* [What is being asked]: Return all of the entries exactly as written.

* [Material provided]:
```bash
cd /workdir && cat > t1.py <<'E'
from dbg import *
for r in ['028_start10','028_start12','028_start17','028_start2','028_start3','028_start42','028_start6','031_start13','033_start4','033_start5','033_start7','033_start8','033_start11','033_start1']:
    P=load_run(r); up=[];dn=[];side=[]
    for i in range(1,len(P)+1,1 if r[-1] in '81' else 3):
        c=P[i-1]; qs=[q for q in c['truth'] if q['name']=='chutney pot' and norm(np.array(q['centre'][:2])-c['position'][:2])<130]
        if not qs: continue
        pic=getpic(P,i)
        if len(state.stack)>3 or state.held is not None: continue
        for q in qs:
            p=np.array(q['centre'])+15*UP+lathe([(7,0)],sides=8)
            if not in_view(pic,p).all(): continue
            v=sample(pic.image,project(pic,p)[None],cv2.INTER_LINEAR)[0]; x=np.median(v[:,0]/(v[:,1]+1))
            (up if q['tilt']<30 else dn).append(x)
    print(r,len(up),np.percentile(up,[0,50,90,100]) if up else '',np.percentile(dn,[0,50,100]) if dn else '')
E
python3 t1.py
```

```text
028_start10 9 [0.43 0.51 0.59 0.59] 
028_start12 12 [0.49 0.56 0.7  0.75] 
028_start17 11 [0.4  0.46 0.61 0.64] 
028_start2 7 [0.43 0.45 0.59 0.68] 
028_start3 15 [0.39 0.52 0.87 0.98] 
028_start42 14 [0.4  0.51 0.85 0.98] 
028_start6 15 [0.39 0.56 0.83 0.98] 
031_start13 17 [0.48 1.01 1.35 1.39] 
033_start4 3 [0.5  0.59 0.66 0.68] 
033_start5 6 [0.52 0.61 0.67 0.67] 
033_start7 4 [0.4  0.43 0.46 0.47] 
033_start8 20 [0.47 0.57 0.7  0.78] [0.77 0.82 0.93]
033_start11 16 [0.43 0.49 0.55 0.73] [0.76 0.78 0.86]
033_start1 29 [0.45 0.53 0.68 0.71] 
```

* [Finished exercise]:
```bash
cd /workdir && cat > t1.py <<'E'
from dbg import *
for r in ['028_start10','028_start12','028_start17','028_start2','028_start3','028_start42','028_start6','031_start13','033_start4','033_start5','033_start7','033_start8','033_start11','033_start1']:
    P=load_run(r); up=[];dn=[];side=[]
    for i in range(1,len(P)+1,1 if r[-1] in '81' else 3):
        c=P[i-1]; qs=[q for q in c['truth'] if q['name']=='chutney pot' and norm(np.array(q['centre'][:2])-c['position'][:2])<130]
        if not qs: continue
        pic=getpic(P,i)
        if len(state.stack)>3 or state.held is not None: continue
        for q in qs:
            p=np.array(q['centre'])+15*UP+lathe([(7,0)],sides=8)
            if not in_view(pic,p).all(): continue
            v=sample(pic.image,project(pic,p)[None],cv2.INTER_LINEAR)[0]; x=np.median(v[:,0]/(v[:,1]+1))
            (up if q['tilt']<30 else dn).append(x)
    print(r,len(up),np.percentile(up,[0,50,90,100]) if up else '',np.percentile(dn,[0,50,100]) if dn else '')
E
python3 t1.py
```

```text
028_start10 9 [0.43 0.51 0.59 0.59] 
028_start12 12 [0.49 0.56 0.7  0.75] 
028_start17 11 [0.4  0.46 0.61 0.64] 
028_start2 7 [0.43 0.45 0.59 0.68] 
028_start3 15 [0.39 0.52 0.87 0.98] 
028_start42 14 [0.4  0.51 0.85 0.98] 
028_start6 15 [0.39 0.56 0.83 0.98] 
031_start13 17 [0.48 1.01 1.35 1.39] 
033_start4 3 [0.5  0.59 0.66 0.68] 
033_start5 6 [0.52 0.61 0.67 0.67] 
033_start7 4 [0.4  0.43 0.46 0.47] 
033_start8 20 [0.47 0.57 0.7  0.78] [0.77 0.82 0.93]
033_start11 16 [0.43 0.49 0.55 0.73] [0.76 0.78 0.86]
033_start1 29 [0.45 0.53 0.68 0.71] 
```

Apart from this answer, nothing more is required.